Namun, pendekatan berbasis pembelajaran penguatan ini memiliki tradeoff. Karena itu bergantung pada tugas dengan hasil yang dapat diverifikasi, itu unggul dalam matematika dan pemrograman. Namun, itu mungkin berjuang dengan penalaran abstrak dalam hukum, etika, atau pemecahan masalah kreatif. Meskipun penalaran matematika mungkin berlaku untuk domain lain, aplikabilitasnya yang lebih luas masih belum pasti.

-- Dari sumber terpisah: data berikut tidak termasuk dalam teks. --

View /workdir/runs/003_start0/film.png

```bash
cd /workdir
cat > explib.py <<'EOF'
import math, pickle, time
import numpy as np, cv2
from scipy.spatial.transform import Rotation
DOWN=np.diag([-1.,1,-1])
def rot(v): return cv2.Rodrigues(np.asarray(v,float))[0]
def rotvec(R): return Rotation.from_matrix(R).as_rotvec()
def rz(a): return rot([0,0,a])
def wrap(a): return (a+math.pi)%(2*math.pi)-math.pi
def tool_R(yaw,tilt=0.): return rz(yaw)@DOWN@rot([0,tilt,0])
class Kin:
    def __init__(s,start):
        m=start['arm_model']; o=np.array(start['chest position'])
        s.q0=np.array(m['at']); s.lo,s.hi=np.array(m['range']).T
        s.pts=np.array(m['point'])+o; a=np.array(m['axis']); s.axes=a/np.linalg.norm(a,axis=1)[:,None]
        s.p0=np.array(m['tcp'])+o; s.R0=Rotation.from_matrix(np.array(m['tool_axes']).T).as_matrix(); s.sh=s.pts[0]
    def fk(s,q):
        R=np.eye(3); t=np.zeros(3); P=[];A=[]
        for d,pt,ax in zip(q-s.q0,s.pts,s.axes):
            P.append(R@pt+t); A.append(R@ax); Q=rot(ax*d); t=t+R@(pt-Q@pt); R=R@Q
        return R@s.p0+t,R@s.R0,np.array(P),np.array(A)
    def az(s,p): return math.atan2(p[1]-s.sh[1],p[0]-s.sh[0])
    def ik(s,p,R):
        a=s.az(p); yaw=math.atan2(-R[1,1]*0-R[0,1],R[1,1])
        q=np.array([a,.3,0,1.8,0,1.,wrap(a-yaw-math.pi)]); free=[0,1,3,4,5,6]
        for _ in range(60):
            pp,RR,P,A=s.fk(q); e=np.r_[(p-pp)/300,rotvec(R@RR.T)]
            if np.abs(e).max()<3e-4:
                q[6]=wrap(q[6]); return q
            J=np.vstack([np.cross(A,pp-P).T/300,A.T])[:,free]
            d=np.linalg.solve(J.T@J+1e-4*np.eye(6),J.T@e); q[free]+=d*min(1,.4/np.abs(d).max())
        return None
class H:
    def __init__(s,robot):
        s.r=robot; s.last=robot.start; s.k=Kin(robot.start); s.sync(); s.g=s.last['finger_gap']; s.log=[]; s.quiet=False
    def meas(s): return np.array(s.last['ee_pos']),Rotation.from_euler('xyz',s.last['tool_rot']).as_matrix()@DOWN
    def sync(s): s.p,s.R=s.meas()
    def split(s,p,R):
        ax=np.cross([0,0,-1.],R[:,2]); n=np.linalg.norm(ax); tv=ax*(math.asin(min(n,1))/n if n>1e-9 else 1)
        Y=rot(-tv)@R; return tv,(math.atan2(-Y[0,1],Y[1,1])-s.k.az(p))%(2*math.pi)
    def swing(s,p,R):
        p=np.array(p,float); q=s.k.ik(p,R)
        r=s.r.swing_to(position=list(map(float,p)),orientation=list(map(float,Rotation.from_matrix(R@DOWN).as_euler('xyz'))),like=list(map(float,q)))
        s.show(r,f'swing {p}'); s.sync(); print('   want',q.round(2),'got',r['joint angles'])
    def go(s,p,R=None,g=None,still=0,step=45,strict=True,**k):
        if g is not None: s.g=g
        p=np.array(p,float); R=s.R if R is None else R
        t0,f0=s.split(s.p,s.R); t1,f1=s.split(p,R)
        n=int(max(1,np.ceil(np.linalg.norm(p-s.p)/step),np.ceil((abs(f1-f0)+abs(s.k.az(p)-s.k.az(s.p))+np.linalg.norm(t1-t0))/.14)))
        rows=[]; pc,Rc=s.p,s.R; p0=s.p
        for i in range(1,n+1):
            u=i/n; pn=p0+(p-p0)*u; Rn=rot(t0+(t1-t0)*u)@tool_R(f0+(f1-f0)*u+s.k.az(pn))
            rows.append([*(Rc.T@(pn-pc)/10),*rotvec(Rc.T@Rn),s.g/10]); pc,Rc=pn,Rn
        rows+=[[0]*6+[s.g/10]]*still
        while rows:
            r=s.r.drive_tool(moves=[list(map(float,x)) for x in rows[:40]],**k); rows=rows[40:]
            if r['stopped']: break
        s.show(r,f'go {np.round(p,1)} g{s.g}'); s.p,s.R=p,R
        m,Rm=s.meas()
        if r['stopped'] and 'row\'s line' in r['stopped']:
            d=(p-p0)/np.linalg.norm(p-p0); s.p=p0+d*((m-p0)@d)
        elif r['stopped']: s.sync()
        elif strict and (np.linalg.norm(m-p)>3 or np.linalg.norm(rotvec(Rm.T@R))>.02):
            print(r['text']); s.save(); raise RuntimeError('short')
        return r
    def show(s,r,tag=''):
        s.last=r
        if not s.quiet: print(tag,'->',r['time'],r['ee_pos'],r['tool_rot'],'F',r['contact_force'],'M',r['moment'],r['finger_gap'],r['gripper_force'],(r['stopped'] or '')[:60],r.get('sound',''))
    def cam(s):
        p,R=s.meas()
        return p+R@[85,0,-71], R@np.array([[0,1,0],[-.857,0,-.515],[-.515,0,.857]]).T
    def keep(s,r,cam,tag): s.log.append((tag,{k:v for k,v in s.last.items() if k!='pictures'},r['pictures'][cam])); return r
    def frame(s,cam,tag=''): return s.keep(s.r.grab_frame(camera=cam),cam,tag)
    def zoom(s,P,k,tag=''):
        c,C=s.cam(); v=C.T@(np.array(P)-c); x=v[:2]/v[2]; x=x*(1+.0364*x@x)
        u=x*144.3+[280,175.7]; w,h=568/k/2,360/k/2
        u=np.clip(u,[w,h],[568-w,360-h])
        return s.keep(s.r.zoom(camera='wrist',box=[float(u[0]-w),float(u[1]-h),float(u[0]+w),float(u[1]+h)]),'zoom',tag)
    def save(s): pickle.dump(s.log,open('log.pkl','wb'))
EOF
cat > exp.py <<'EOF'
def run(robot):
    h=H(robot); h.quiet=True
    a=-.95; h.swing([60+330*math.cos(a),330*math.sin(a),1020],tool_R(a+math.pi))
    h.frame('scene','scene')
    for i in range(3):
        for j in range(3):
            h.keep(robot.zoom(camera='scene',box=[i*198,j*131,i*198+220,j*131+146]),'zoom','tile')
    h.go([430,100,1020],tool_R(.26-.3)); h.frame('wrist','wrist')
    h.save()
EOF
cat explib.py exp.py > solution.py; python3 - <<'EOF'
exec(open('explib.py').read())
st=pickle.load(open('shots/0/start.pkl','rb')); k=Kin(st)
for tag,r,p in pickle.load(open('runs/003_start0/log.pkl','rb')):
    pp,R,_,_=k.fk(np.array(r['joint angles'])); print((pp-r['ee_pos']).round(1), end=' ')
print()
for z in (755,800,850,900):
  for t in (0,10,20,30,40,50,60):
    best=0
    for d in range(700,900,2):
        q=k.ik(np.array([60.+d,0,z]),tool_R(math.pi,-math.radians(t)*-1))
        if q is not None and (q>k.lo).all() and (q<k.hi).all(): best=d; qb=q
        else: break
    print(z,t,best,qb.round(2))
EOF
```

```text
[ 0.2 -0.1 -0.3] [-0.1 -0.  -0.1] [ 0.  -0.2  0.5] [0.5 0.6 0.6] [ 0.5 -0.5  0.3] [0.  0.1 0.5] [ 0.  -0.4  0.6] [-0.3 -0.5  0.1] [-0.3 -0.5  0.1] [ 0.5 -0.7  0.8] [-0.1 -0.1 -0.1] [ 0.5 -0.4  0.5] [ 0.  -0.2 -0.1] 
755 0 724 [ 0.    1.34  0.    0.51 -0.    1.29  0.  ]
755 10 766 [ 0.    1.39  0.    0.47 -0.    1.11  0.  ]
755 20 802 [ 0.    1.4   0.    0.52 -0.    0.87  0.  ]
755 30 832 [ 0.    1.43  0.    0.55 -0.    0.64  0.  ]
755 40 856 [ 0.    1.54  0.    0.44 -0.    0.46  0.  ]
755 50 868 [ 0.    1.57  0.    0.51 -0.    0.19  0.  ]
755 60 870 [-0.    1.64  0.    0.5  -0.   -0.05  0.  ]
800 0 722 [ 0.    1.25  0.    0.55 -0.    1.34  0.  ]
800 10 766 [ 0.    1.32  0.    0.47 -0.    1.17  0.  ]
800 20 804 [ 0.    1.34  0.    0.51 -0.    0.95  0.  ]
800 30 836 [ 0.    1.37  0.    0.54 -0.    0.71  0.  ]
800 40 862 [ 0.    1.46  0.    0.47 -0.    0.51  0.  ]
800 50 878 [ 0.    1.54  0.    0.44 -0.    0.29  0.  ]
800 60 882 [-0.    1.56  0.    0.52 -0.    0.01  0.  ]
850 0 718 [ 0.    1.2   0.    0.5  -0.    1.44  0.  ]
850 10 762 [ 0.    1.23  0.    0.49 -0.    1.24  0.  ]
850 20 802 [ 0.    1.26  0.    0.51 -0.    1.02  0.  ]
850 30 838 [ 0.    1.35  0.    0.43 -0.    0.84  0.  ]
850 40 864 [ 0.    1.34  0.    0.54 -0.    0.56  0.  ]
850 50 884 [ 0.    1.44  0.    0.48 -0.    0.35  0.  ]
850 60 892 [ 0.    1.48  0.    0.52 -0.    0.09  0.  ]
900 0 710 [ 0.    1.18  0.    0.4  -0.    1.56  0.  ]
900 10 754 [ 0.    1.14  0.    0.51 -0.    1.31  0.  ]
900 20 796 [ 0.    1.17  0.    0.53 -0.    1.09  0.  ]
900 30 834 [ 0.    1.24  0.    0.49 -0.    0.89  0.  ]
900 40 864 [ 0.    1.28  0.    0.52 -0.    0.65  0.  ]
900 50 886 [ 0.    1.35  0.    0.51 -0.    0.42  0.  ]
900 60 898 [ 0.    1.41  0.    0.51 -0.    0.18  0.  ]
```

Tabel: Perbandingan antara OpenAI’s O3, DeepMind’s Mind Evolution dan DeepSeek’s R1

Masa Depan Penalaran AI

Penalaran simulasi adalah langkah besar menuju membuat AI lebih dapat diandalkan dan cerdas. Saat model-model ini berevolusi, fokus akan bergeser dari sekadar menghasilkan teks ke pengembangan kemampuan pemecahan masalah yang kuat yang menyerupai pemikiran manusia. Kemajuan di masa depan kemungkinan akan fokus pada membuat model AI yang mampu mengidentifikasi dan memperbaiki kesalahan, mengintegrasikan mereka dengan alat eksternal untuk memverifikasi respons, dan mengenali ketidakpastian saat menghadapi informasi yang ambigu. Namun, tantangan kunci adalah menyeimbangkan kedalaman penalaran dengan efisiensi komputasi. Tujuan akhir adalah mengembangkan sistem AI yang secara hati-hati mempertimbangkan respons mereka, memastikan akurasi dan keandalan, mirip dengan ahli manusia yang dengan hati-hati mengevaluasi setiap keputusan sebelum mengambil tindakan.

Dr. Tehseen Zia adalah Profesor Asosiasi Tetap di COMSATS University Islamabad, memegang gelar PhD di AI dari Vienna University of Technology, Austria. Mengkhususkan diri dalam Kecerdasan Buatan, Pembelajaran Mesin, Ilmu Data, dan Penglihatan Komputer, ia telah membuat kontribusi signifikan dengan publikasi di jurnal ilmiah terkemuka. Dr. Tehseen juga telah memimpin berbagai proyek industri sebagai Penyelidik Utama dan menjabat sebagai Konsultan AI.